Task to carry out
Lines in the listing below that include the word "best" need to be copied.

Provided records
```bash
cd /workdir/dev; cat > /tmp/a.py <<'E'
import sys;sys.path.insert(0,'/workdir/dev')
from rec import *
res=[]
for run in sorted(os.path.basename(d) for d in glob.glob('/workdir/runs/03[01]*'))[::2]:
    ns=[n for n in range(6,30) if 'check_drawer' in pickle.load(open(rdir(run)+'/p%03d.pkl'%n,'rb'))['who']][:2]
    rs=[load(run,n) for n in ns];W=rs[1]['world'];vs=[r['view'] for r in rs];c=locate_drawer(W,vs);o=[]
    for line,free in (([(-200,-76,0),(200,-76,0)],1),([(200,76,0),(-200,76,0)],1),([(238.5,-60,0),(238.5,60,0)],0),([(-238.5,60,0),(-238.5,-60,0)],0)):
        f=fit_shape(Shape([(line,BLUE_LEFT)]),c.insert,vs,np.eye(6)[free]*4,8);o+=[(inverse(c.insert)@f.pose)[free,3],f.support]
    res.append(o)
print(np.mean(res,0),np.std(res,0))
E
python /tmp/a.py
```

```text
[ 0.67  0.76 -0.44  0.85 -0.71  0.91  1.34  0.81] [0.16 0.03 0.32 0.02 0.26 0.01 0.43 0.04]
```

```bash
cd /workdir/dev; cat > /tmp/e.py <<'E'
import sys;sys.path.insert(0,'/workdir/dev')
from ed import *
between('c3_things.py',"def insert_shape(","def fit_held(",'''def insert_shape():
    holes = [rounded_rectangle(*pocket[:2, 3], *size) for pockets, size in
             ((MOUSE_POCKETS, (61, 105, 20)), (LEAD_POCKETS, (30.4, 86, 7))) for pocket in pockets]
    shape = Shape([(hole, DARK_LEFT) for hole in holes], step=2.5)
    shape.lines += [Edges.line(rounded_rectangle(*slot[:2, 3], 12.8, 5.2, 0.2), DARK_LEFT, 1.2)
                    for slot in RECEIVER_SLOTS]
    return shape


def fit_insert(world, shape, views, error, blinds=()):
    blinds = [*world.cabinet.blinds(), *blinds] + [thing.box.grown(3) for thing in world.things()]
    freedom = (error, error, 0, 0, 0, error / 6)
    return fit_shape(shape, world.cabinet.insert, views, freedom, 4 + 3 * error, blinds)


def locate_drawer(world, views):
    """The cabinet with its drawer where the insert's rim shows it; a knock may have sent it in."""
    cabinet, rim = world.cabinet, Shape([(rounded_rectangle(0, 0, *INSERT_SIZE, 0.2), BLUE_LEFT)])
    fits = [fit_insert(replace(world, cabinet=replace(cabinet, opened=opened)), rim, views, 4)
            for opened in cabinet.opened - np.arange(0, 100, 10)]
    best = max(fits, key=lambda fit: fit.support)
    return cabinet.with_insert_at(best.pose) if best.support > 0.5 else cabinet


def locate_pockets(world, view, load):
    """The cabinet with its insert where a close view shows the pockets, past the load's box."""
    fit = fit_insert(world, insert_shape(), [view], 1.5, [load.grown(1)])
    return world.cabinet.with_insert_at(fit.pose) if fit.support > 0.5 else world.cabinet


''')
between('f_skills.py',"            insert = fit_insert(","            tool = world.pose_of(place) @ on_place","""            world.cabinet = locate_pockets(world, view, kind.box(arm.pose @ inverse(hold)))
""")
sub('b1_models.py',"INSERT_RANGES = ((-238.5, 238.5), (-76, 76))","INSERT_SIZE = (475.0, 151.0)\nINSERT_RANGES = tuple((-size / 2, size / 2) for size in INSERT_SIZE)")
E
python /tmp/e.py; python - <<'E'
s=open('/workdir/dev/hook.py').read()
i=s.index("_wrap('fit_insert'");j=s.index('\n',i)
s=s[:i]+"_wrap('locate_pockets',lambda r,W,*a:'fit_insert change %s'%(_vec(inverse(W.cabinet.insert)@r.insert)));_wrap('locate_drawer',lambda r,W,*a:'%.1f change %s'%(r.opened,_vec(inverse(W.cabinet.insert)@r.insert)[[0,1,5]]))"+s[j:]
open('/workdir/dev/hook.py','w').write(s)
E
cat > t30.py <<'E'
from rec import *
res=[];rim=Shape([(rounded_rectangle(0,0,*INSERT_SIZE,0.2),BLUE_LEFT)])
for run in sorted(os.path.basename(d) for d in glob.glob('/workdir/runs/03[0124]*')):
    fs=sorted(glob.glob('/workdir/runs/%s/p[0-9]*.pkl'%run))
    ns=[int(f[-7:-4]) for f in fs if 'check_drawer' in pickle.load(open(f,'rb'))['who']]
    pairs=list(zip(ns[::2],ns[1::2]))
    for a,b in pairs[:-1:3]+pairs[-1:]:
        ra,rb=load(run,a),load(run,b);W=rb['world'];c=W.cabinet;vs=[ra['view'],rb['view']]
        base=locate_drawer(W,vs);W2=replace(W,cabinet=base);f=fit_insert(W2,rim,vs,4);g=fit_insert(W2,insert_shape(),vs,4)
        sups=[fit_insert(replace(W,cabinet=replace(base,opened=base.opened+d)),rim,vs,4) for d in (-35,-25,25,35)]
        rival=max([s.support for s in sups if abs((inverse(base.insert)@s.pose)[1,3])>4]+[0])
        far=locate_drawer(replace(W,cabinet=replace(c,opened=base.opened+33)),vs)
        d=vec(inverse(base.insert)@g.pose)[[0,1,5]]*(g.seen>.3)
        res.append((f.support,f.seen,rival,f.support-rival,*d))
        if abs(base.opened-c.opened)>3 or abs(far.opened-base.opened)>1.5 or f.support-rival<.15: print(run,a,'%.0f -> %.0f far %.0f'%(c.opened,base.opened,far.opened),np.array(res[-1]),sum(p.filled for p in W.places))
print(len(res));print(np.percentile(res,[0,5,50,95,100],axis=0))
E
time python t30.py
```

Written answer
    best = max(fits, key=lambda fit: fit.support)
    return cabinet.with_insert_at(best.pose) if best.support > 0.5 else cabinet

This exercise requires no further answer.